Auch mich hat dein Text gefesselt. Mir sind zwei Begriffe aufgefallen, die meinem Eintruck nach zentral sind.
Morgens. mittags, abends sieht sich der Ich-Erzähler eines belanglosen Einbahnstraßen-Komunikation ausgesetzt, Routine, oberflächlich, langweilig. O.K. Er/sie sieht sich in der Pflicht, etwas dazu zu sagen. Ja, natürlich.

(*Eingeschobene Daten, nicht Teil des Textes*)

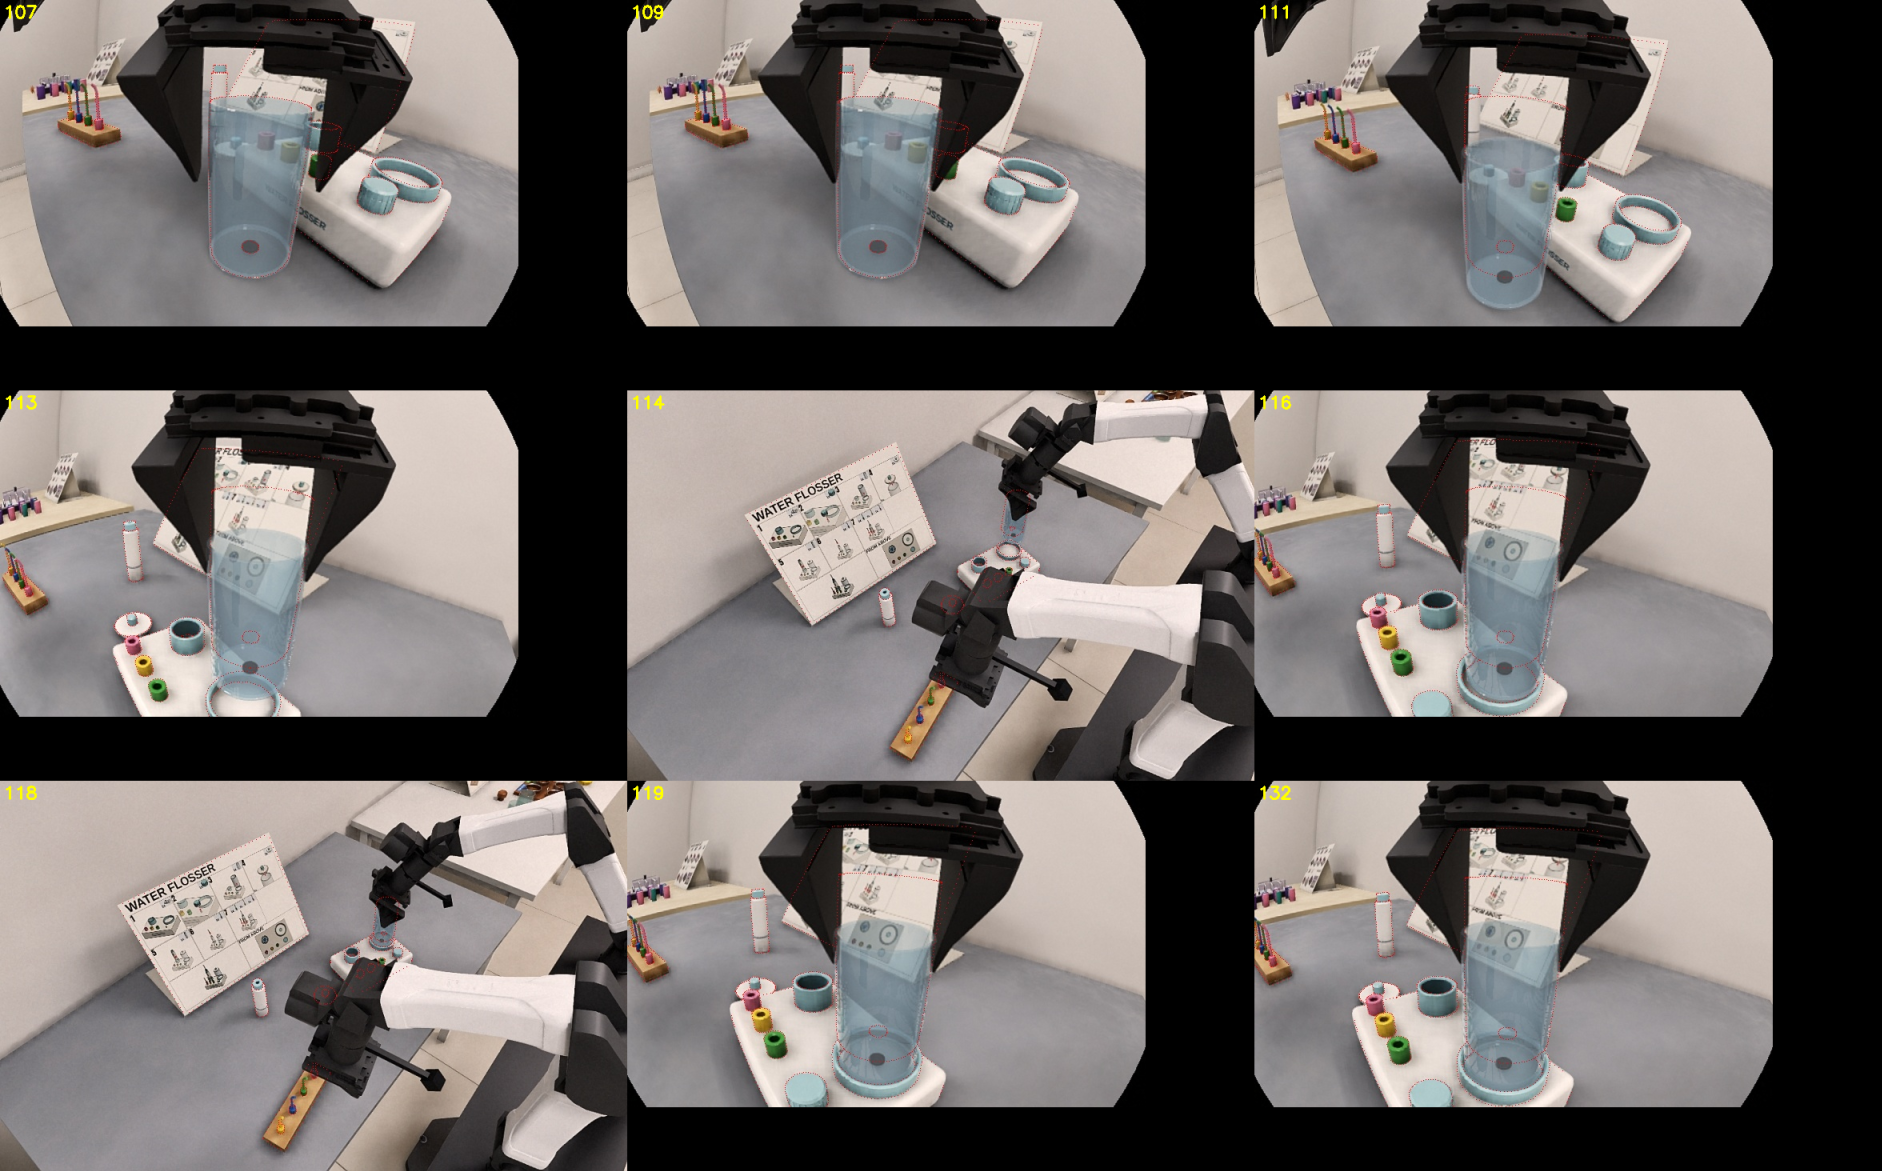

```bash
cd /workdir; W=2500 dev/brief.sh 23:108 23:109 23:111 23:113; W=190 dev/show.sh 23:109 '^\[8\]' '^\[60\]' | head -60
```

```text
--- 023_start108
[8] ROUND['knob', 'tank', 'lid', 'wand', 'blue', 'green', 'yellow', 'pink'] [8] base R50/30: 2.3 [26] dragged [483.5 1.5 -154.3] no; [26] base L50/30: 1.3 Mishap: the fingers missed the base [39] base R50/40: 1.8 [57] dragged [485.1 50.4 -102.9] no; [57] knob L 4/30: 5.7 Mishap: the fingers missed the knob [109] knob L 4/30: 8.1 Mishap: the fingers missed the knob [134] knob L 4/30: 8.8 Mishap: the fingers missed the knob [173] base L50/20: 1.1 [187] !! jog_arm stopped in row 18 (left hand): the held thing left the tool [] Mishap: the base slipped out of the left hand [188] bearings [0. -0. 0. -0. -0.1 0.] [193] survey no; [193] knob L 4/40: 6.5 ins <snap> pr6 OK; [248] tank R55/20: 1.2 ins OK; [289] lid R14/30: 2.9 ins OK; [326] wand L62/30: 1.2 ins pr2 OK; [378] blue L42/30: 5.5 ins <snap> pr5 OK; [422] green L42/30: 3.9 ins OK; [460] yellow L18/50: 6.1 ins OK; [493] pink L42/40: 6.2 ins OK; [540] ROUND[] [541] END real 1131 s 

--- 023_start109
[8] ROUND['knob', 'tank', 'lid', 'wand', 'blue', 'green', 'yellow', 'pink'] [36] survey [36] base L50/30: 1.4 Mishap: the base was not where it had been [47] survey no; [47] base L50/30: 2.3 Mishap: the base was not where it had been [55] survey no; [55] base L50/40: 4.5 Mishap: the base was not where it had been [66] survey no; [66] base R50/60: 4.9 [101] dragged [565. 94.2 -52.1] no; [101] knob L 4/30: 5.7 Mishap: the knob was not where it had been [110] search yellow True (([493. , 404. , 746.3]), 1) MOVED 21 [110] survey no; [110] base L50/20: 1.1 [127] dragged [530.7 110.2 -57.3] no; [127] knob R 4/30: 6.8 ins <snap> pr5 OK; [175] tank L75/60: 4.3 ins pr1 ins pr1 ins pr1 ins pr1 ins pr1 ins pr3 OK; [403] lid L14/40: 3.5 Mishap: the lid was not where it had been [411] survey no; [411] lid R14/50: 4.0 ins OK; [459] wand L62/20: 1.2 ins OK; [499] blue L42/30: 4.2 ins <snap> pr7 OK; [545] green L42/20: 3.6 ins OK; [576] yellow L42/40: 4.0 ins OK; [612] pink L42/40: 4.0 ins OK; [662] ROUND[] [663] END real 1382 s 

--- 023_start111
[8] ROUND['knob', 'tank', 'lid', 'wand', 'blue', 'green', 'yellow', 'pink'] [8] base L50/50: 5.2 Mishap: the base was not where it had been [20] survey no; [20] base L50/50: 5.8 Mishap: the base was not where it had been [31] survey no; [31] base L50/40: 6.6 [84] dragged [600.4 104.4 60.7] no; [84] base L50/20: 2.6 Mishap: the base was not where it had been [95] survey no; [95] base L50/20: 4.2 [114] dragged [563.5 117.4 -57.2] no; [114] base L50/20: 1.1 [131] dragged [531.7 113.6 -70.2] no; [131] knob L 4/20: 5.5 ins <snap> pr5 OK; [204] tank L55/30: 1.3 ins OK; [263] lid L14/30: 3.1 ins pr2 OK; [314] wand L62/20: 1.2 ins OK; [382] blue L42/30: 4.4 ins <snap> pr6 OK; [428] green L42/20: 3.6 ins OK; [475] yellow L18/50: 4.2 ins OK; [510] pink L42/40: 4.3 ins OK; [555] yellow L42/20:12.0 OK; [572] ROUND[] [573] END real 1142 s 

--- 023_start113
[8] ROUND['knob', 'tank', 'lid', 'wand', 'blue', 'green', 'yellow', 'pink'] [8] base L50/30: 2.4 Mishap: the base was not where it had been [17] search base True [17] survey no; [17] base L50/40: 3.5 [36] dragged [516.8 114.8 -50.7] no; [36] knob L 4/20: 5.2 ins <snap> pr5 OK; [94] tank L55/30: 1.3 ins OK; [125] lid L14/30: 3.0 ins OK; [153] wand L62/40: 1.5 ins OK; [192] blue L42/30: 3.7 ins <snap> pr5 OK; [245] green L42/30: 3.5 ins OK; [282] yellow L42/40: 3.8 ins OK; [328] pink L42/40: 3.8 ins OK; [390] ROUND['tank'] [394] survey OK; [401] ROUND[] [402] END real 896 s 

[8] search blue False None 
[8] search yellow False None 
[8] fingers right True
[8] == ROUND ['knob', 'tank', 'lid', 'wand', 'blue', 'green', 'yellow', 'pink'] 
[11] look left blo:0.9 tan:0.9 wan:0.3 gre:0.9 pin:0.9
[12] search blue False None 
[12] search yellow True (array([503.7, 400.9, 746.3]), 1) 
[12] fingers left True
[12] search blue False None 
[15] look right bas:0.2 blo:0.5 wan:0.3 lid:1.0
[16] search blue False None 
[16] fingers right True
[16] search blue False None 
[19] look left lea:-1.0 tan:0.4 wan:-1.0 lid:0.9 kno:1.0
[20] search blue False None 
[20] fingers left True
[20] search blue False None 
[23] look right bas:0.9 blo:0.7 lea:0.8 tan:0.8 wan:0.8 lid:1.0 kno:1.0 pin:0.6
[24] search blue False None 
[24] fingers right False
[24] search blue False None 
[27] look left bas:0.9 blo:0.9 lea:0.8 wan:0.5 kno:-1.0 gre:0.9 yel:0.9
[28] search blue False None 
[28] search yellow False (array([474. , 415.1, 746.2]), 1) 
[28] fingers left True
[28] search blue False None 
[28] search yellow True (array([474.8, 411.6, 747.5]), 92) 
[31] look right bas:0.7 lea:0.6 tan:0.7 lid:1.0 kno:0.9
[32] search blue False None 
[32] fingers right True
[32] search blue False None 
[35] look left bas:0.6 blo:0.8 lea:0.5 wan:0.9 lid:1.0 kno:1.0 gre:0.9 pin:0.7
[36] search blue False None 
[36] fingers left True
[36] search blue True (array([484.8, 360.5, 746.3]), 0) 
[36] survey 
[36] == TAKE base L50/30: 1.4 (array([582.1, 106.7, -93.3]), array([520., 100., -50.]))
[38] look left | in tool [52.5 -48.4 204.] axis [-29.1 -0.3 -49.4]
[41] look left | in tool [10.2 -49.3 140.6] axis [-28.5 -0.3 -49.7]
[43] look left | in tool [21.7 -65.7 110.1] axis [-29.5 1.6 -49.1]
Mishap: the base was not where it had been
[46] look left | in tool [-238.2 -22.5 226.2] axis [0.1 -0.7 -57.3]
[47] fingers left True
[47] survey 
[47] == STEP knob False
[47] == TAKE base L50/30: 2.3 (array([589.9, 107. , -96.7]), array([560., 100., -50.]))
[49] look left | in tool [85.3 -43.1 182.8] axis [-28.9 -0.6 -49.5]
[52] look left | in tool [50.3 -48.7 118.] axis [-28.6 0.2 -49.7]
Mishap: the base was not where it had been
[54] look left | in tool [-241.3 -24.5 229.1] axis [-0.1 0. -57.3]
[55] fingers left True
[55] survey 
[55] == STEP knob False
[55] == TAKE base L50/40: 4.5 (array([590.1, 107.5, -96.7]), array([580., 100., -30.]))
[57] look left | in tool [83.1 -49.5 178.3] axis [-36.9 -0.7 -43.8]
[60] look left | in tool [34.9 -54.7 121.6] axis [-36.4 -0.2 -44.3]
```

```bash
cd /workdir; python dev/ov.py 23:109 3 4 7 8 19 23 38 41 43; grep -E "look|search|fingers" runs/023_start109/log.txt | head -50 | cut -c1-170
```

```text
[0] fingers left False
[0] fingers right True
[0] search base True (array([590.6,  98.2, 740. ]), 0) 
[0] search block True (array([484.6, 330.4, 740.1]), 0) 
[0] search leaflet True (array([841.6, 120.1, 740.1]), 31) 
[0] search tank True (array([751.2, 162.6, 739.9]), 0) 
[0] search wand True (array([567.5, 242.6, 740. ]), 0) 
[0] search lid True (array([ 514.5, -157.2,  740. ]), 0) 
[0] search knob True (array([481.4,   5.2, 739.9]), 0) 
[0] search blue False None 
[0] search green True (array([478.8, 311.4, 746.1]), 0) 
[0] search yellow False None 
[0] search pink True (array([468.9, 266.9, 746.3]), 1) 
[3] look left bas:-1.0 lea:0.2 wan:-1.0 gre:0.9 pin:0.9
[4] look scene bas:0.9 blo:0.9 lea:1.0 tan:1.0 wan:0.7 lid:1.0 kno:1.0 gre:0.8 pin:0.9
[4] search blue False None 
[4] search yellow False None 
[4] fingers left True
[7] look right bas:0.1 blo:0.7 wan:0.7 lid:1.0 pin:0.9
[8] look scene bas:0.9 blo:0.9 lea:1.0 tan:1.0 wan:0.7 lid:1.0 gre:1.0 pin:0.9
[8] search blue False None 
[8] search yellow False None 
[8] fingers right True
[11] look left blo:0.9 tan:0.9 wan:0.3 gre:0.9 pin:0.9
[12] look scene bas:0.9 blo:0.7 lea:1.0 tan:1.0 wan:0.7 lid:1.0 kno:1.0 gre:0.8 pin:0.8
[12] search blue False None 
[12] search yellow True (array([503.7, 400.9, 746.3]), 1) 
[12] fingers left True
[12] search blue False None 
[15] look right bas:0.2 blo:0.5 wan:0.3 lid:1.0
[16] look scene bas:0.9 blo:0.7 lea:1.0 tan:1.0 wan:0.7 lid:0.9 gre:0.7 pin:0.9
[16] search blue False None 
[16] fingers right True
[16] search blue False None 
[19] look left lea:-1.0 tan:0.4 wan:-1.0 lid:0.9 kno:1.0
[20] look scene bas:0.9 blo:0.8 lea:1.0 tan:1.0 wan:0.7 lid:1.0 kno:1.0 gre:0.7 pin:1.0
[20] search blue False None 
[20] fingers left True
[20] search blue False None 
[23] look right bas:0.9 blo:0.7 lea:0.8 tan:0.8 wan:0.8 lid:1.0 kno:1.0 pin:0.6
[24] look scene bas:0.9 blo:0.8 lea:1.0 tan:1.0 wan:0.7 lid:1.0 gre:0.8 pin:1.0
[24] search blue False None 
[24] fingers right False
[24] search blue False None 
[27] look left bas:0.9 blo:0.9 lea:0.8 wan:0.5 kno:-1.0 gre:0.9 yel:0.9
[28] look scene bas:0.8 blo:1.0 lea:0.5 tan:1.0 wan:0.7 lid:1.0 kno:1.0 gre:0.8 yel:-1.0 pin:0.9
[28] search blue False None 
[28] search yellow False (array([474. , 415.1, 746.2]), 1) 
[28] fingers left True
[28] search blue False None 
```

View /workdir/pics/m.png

Ich frage mich, was bedeutet die "zu hastige Antwort"? Würdest Du das "zu" weglassen können, oder legst du Wert darauf? Das macht einen großen Unterschied. Offenbar willst Du das "zu" hier stehen haben. "Eine hastige Antwort" könnte ich als "spontane Antwort" interpretieren. Aber mit dem "zu" geht das nicht mehr.

Zweiter Begriff: "Umweg". Auch ein Umweg ändert das Ziel nicht. Aber ein bringt eine neue Note hinein, und zwar versuchsweise und zaghaft. Das Zaghafte, auch wenn ganz unausgesprochen, passt schön mit der "zu hastigen Antwort".

Hans
 
Hallo Hans Dotterich,

vielen Dank für deinen Kommentar!

Morgens. mittags, abends sieht sich der Ich-Erzähler eines belanglosen Einbahnstraßen-Komunikation ausgesetzt, Routine, oberflächlich, langweilig. O.K. Er/sie sieht sich in der Pflicht, etwas dazu zu sagen. Ja, natürlich.
So kann man es interpretieren (interessant, dass ein so kurzer Text so viele Assoziationen erwecken kann, damit hatte ich gar nicht gerechnet).

Ich frage mich, was bedeutet die "zu hastige Antwort"?
Der Ich-Erzähler muss gut abwägen, was er sagt. Eine zu hastige Antwort könnte noch viel mehr Initiative auf der anderen Seite nach sich ziehen. (Das wäre eine Interpretation.)

Das Zaghafte, auch wenn ganz unausgesprochen, passt schön mit der "zu hastigen Antwort".